Special Report:Global Financial Crisis
By Chinese media writer Wu Qi
BEIJING, Jan.4 (Chinese media) -- Zheng
Jianpei, a garment exporter in South China's Guangdong Province, could not idle
about, although people across the country were decorating their houses with
lanterns and streamers to celebrate the New Year. Against chilly wind, Zheng and
his fellow staff flew northward to attend an exhibition with packages of sample
garments in Beijing, in an attempt to expand the domestic market.
"The economy is in a low tide. We enterprises have to
learn to save ourselves," said Zheng, board chairman of Dongguan Hao Heng
Garment Co. Ltd., which has largely been dedicated to garment export for more
than a decade.
Hammered by the global financial crisis, the year
2008 proved hardest for most Chinese exporters over the past 10 years. It was
also a year China, with import and export contributing to about 60percent of its
gross domestic product (GDP), adjusted its foreign trade policies most
frequently in the past decade.
HIT BY PLUNGING SALES
Zheng has been engaged in the garment export business
for 11 years, coming through the stages of processing with customer's materials,
producing under the OEM (Original Equipment Manufacturer) mode, and developing
his own brands. In the first five years in his career, Zheng worked as a worker
and then a partner in a garment mill. In 2002, Zheng set up his own tailor shop
in Dongguan City, a garment export hub in South China, selling T-shirts and
sportswear across the world.
"I had a good time up to 2007, when I expanded export
at an annual rate of 60 percent in sales volumes," said Zheng brightly.
Misfortune befell in 2008, forcing Zheng's sales to plummet month by month.
"In the beginning of 2008, I received fewer orders
from the United States and Australia," said Zheng. But the situation was unclear
at that time, because Zheng's orders from Europe, Middle East and South Asia
remained to increase about 10 percent.
The grim situation became apparent in the
order-placing meeting in March, for goods delivered in autumn. "My orders from
the United States and Australia dropped 70 percent. European buyers did not show
up as scheduled. They came in April, with orders cut by half. I managed to keep
orders unchanged for Middle East and South Asian buyers," said Zheng.
The situation turned worse in the May order-placing
meeting, for winter delivery. "Only a few clients from the United States and
Australia came, without any orders. They told me not to invite them in 2009, as
they will not come up," said Zheng. His orders from EU shrank to 20 percent of
previous sizes. And orders dropped from Middle East and South Asia.

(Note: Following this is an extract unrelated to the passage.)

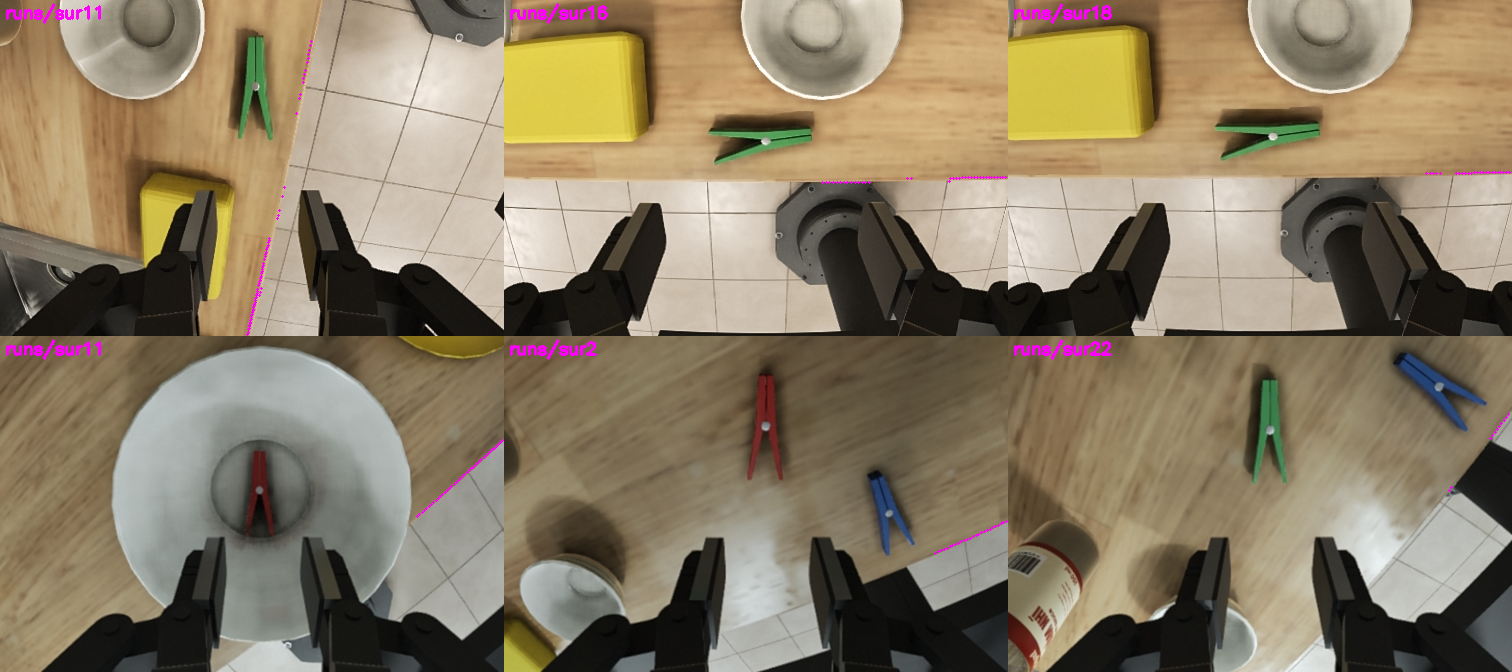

Zheng's story was duplicated nationwide. According to
the National Bureau of Statistics, after months of decline, China's export
decreased 2.2 percent in November, the first time in the past seven years.
Anyway, China managed to maintain a steady growth in
foreign trade in 2008, against pressures from serious natural disasters and the
worst global financial crisis over the past 100 years.
Commerce Minister Chen Deming estimated China's
imports and exports would surpass 2.6 trillion U.S. dollars for 2008, up about18
percent over the previous year, despite the downturn in foreign demand during
the second half. Though the country's exports to European, U.S. and Japanese
markets grew much slower, its sales to emerging markets, such as India and
Brazil, went up rapidly, said Chen Deming.
INDUSTRIAL TRANSFORMATION
To escape the jaws of crisis, increasingly more
frustrated Chinese exporters set out to tap the domestic market.
But it proved a hard path for most exporting
businesses to set eye on the domestic market, as they ran short of marketing
channels, goods designed for domestic markets, and proper account settlement
mechanism.
Zheng proved much luckier than most counterparts, as
he had a way of escape. To prevent risks and expand sales, he set foot in the
domestic market in 2005, despite the fact that the domestic market was small
compared to his export business.
Since July, 2008, Zheng started to prioritize his
company's strategy by more vigorously exploring the domestic market.
Zheng estimated his company would have sales values
dropping by 20 percent in 2008 from the previous year. "This would be a pretty
good result, as we duly changed from export to domestic sales," said Zheng.
About 70 percent of his company's sales would come from domestic sales, and 30 percent from exports in 2008. This was just opposite the performance in 2007.